Features & Columns

Silicon Alleys: Bird Thoughts

There's plenty to get worked up about, but first: a lesson in mindfulness
UNRUFFLED FEATHERS: Lawrence Station has long had a pigeon problem, but, of course, it's not that simple. Photo by Gary Singh

I disembarked at the Lawrence Caltrain Station intending to complain about piles of ugly condos, but ghosts of dead pigeons prevented me from doing so.

Now, I have a long history with pigeons, so let me explain. In 2007, the Mercury News kept fawning and fawning over the peregrine falcons nesting at the new San Jose City Hall. At the time, I was a restless, irritable and discontent person whose nervous system didn't exactly process the outside world very well, so as a knee-jerk response I wrote about dead pigeons at the Lawrence Caltrain Station. Call it oppositional defiant disorder if you must, but it happened entirely by accident.

I was on my way to Palo Alto, but wasn't feeling very well so I decided to get off the train at Lawrence Station. That's when I saw some dead pigeons stuck in the preventative netting that authorities had installed on the steel girders running underneath the overpass.

At the time, the station had a huge pigeon problem, with hundreds of birds pooping all over the platform—and anyone sitting on the benches. A massive wire mesh grid was installed, blocking off all access by the pigeons to the girders. But many birds still managed to find their way inside to the girders to nest. Unfortunately, a few who got inside didn't have much room to fly around, so they got stuck, either crushing themselves between the mesh and the girder, or catching a body part in the mesh somehow, and then dying after being stuck for days.

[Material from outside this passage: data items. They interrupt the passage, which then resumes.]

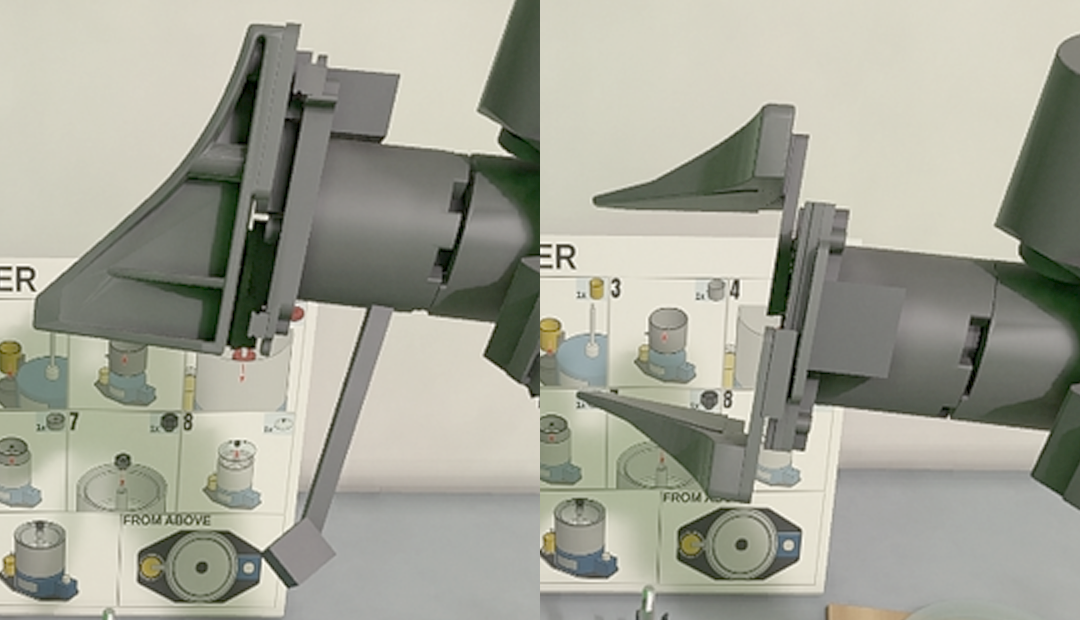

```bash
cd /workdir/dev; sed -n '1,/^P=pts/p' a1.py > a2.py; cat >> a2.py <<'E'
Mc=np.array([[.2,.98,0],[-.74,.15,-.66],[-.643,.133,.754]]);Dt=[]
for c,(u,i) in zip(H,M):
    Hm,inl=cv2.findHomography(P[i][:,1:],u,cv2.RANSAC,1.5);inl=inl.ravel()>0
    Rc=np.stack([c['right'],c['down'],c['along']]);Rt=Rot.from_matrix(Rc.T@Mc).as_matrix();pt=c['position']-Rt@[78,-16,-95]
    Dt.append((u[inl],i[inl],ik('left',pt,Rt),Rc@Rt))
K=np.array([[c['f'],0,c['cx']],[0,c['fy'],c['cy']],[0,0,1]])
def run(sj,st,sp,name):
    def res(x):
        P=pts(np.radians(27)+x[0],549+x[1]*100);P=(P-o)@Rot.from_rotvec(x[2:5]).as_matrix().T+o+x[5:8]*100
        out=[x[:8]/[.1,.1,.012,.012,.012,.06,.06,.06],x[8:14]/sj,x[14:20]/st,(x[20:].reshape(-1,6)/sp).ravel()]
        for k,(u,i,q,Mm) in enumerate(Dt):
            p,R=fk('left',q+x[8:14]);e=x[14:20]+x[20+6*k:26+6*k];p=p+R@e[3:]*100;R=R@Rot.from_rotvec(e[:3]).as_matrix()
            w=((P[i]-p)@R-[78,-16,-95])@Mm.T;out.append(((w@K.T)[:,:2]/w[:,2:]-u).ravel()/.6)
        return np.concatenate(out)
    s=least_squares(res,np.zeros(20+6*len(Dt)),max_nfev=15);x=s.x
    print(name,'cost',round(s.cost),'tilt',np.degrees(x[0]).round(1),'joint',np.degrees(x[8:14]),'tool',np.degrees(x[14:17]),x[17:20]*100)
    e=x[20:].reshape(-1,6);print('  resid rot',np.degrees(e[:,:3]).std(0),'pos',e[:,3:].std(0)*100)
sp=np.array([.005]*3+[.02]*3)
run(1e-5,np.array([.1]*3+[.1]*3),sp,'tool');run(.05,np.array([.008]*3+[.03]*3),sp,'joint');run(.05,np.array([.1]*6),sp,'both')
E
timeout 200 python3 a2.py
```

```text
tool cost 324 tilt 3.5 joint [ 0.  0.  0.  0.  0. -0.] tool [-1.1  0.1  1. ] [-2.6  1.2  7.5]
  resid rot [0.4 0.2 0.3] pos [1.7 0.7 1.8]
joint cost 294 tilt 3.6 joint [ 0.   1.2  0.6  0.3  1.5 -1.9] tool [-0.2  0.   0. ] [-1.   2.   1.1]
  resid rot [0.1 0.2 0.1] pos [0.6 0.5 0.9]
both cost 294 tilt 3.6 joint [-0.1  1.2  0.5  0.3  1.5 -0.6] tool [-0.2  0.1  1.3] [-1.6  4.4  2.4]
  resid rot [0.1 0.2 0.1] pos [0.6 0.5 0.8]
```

Maybe I got it wrong, I don't know, but that's what it looked like, so that's what I wrote.

The resulting column was forwarded all over the country, triggering many to respond and/or leave me voicemails with their opinions about pigeons. I didn't know there was an entire industry devoted to pigeon control problems. I was so moved that I read Andrew D. Blechman's wonderful book, "Pigeons: The Fascinating Saga of the World's Most Revered and Reviled Bird" and then wrote a second column, relaying several intriguing facts.

To this day, I still receive emails from pigeon control companies. For whatever reason, I never removed myself from their mailing lists.

Maybe the whole experience drove me to carry some unconscious guilt, but nevertheless I have learned much in the process. For example, OvoControl—pigeon birth control—can be a safe and more humane alternative when physical deterrents aren't feasible. In short, don't fry the birds with electrical fences and don't use piercing electronic noisemakers to scare them; instead, use OvoControl.

Last week, when I revisited the same station in search of ways to rail against the soon-to-be nearby homogeneous condos that nobody wants to look at, I realized I didn't need to repeat such a tirade for the millionth time.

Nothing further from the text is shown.